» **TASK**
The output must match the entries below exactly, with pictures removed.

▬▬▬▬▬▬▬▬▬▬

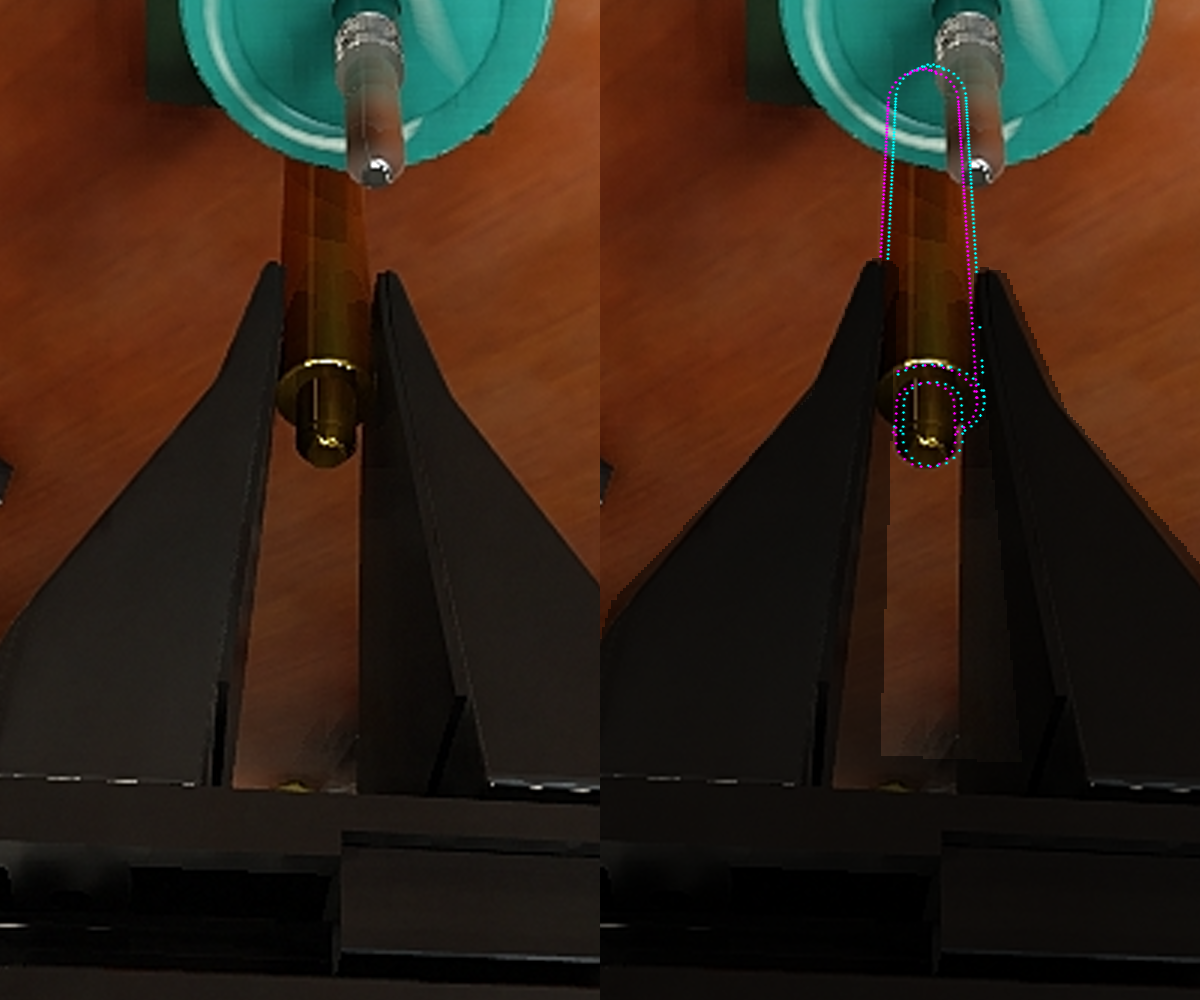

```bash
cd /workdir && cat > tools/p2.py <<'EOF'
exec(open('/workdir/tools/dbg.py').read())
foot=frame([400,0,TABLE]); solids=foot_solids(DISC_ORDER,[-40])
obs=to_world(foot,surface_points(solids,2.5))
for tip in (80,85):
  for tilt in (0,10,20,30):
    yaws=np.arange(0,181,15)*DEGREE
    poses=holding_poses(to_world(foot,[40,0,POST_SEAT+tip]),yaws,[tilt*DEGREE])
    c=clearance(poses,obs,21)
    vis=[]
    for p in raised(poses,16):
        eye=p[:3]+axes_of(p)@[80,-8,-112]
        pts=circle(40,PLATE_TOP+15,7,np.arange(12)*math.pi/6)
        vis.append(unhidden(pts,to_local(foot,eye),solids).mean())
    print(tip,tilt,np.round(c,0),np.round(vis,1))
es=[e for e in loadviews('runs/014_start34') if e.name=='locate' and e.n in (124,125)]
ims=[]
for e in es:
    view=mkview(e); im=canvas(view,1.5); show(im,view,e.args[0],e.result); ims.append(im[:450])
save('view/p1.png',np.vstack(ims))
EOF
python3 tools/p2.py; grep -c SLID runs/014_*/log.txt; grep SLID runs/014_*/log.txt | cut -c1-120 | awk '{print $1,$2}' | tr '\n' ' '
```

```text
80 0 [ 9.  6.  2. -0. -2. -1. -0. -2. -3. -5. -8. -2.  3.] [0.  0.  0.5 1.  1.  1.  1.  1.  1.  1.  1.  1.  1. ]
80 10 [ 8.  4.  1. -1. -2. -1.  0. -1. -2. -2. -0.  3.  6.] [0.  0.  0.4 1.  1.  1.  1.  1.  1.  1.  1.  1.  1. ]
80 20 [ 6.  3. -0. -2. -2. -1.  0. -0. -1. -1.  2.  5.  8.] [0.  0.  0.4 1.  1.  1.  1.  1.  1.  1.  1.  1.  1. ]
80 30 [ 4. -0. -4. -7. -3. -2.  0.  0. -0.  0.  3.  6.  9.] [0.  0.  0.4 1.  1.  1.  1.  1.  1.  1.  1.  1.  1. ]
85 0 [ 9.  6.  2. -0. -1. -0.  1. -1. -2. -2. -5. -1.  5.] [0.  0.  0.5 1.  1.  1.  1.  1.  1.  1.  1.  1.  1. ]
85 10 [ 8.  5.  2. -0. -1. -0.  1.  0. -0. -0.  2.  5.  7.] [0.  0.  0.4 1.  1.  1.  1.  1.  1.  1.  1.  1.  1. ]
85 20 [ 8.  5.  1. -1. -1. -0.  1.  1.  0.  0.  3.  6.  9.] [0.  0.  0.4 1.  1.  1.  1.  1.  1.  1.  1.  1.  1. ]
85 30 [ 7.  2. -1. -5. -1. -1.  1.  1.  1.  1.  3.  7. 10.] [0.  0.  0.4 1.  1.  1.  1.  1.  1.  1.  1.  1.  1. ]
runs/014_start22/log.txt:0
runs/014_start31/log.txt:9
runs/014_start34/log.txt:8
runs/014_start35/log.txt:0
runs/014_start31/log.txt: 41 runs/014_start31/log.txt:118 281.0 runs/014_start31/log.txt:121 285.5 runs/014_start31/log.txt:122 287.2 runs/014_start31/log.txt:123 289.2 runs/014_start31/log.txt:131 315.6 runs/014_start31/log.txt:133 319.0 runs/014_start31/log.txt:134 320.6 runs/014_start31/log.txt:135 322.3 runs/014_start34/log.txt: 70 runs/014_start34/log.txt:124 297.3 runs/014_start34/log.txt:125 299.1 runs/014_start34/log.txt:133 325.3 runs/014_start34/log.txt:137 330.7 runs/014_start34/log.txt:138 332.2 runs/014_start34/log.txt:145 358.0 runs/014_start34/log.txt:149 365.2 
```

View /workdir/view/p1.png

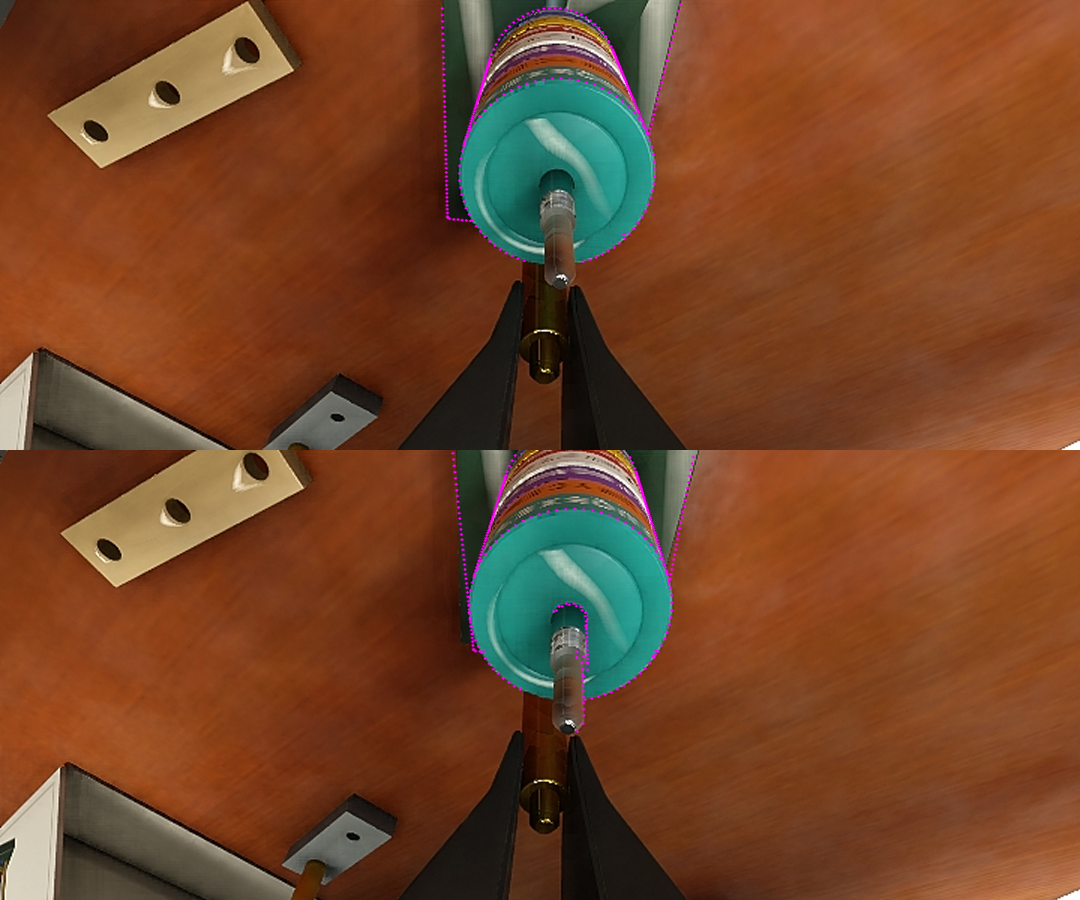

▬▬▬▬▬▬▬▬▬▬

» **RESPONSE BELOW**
```bash
cd /workdir && cat > tools/p2.py <<'EOF'
exec(open('/workdir/tools/dbg.py').read())
foot=frame([400,0,TABLE]); solids=foot_solids(DISC_ORDER,[-40])
obs=to_world(foot,surface_points(solids,2.5))
for tip in (80,85):
  for tilt in (0,10,20,30):
    yaws=np.arange(0,181,15)*DEGREE
    poses=holding_poses(to_world(foot,[40,0,POST_SEAT+tip]),yaws,[tilt*DEGREE])
    c=clearance(poses,obs,21)
    vis=[]
    for p in raised(poses,16):
        eye=p[:3]+axes_of(p)@[80,-8,-112]
        pts=circle(40,PLATE_TOP+15,7,np.arange(12)*math.pi/6)
        vis.append(unhidden(pts,to_local(foot,eye),solids).mean())
    print(tip,tilt,np.round(c,0),np.round(vis,1))
es=[e for e in loadviews('runs/014_start34') if e.name=='locate' and e.n in (124,125)]
ims=[]
for e in es:
    view=mkview(e); im=canvas(view,1.5); show(im,view,e.args[0],e.result); ims.append(im[:450])
save('view/p1.png',np.vstack(ims))
EOF
python3 tools/p2.py; grep -c SLID runs/014_*/log.txt; grep SLID runs/014_*/log.txt | cut -c1-120 | awk '{print $1,$2}' | tr '\n' ' '
```

```text
80 0 [ 9.  6.  2. -0. -2. -1. -0. -2. -3. -5. -8. -2.  3.] [0.  0.  0.5 1.  1.  1.  1.  1.  1.  1.  1.  1.  1. ]
80 10 [ 8.  4.  1. -1. -2. -1.  0. -1. -2. -2. -0.  3.  6.] [0.  0.  0.4 1.  1.  1.  1.  1.  1.  1.  1.  1.  1. ]
80 20 [ 6.  3. -0. -2. -2. -1.  0. -0. -1. -1.  2.  5.  8.] [0.  0.  0.4 1.  1.  1.  1.  1.  1.  1.  1.  1.  1. ]
80 30 [ 4. -0. -4. -7. -3. -2.  0.  0. -0.  0.  3.  6.  9.] [0.  0.  0.4 1.  1.  1.  1.  1.  1.  1.  1.  1.  1. ]
85 0 [ 9.  6.  2. -0. -1. -0.  1. -1. -2. -2. -5. -1.  5.] [0.  0.  0.5 1.  1.  1.  1.  1.  1.  1.  1.  1.  1. ]
85 10 [ 8.  5.  2. -0. -1. -0.  1.  0. -0. -0.  2.  5.  7.] [0.  0.  0.4 1.  1.  1.  1.  1.  1.  1.  1.  1.  1. ]
85 20 [ 8.  5.  1. -1. -1. -0.  1.  1.  0.  0.  3.  6.  9.] [0.  0.  0.4 1.  1.  1.  1.  1.  1.  1.  1.  1.  1. ]
85 30 [ 7.  2. -1. -5. -1. -1.  1.  1.  1.  1.  3.  7. 10.] [0.  0.  0.4 1.  1.  1.  1.  1.  1.  1.  1.  1.  1. ]
runs/014_start22/log.txt:0
runs/014_start31/log.txt:9
runs/014_start34/log.txt:8
runs/014_start35/log.txt:0
runs/014_start31/log.txt: 41 runs/014_start31/log.txt:118 281.0 runs/014_start31/log.txt:121 285.5 runs/014_start31/log.txt:122 287.2 runs/014_start31/log.txt:123 289.2 runs/014_start31/log.txt:131 315.6 runs/014_start31/log.txt:133 319.0 runs/014_start31/log.txt:134 320.6 runs/014_start31/log.txt:135 322.3 runs/014_start34/log.txt: 70 runs/014_start34/log.txt:124 297.3 runs/014_start34/log.txt:125 299.1 runs/014_start34/log.txt:133 325.3 runs/014_start34/log.txt:137 330.7 runs/014_start34/log.txt:138 332.2 runs/014_start34/log.txt:145 358.0 runs/014_start34/log.txt:149 365.2 
```

View /workdir/view/p1.png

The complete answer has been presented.